If you’re building as 64-bit, I also suggest that you try building using the Aggressive compiler setting. It’ll make the built binary larger, but has the potential to make operations like this much faster.
Thom, I like that idea. Once a song has been recorded, its data doesn’t change. I could easily convert that data to a file-ready memory block and then the saving of the blocks would be almost instantaneous. I hadn’t thought of that. The block could even be a property of the song and I could bypass the loop inside the loop. When loading a file, I could wait until I want to play the song to parse the events (or do it in idle time).
Or maybe I could stop using events as a class and keep them in a serial block with a progressive index, eliminating the loop inside the loop.

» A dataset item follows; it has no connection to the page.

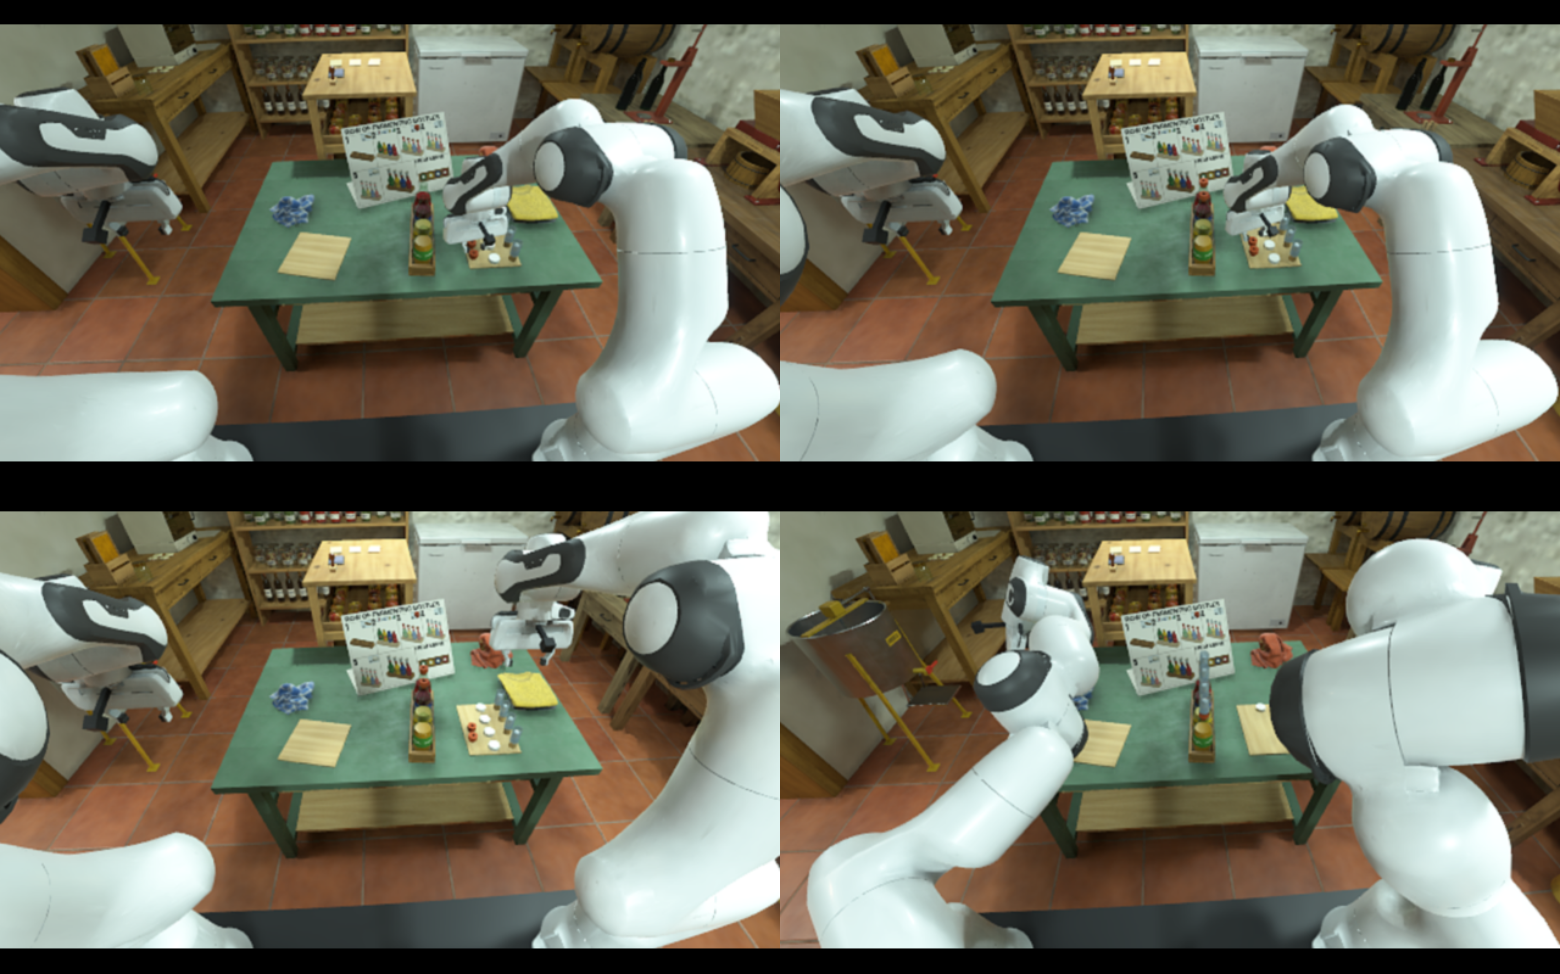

This is by far the best suggestion so far: do not parse data you will not use. Leave the MIDI events in storage until the user does something that requires them, and then parse them (be sure to retain the parsed results in memory in case the user comes back to that song!). Doing this will eliminate a huge proportion of the effort required.
I tried that at the beginning of the routine and returned to True at the end. Went from 27 to 26 seconds on a large file. Looks like only 4% improvement. Maybe I did something wrong.
Not necessarily. All that does is suspend the other threads within that particular method. If your method is already efficient and consuming 100% CPU, you won’t see much improvement.
That’s odd, it’s usually a much larger speedup, especially with nested loops.
what version of Xojo are you using? I seem to remember a bug long ago where BackgroundTasks False would fail, and you had to to use #pragma DisableBackgroundTasks
are you testing in the IDE or in a built app?
There is no need to set BackgroundTasks to True at the end of a method (it’s always True at the start of every method).
For example, this code:
#Pragma BackgroundTasks False
dim t0 as double = system.Microseconds
for i as integer = 1 to 1e6
dim y as integer = 42
for j as integer = 1 to 20
dim x as integer = y mod 37 * i * j
next
next
dim dt as double = system.Microseconds - t0
MessageBox "That took " + str(dt/1000, "#") + " milliseconds"
In a built app, runs about 3.6x as fast with BackgroundTasks False (200msec vs 750msec)
In the IDE it’s about 10x slower, and using BackgroundTasks False is only 16% faster (3200 vs 3800msec)
His code is doubt a LOT of work inside the loop so it is likely dominating the time used - disabling background tasks is a pretty small slice of his particular pie.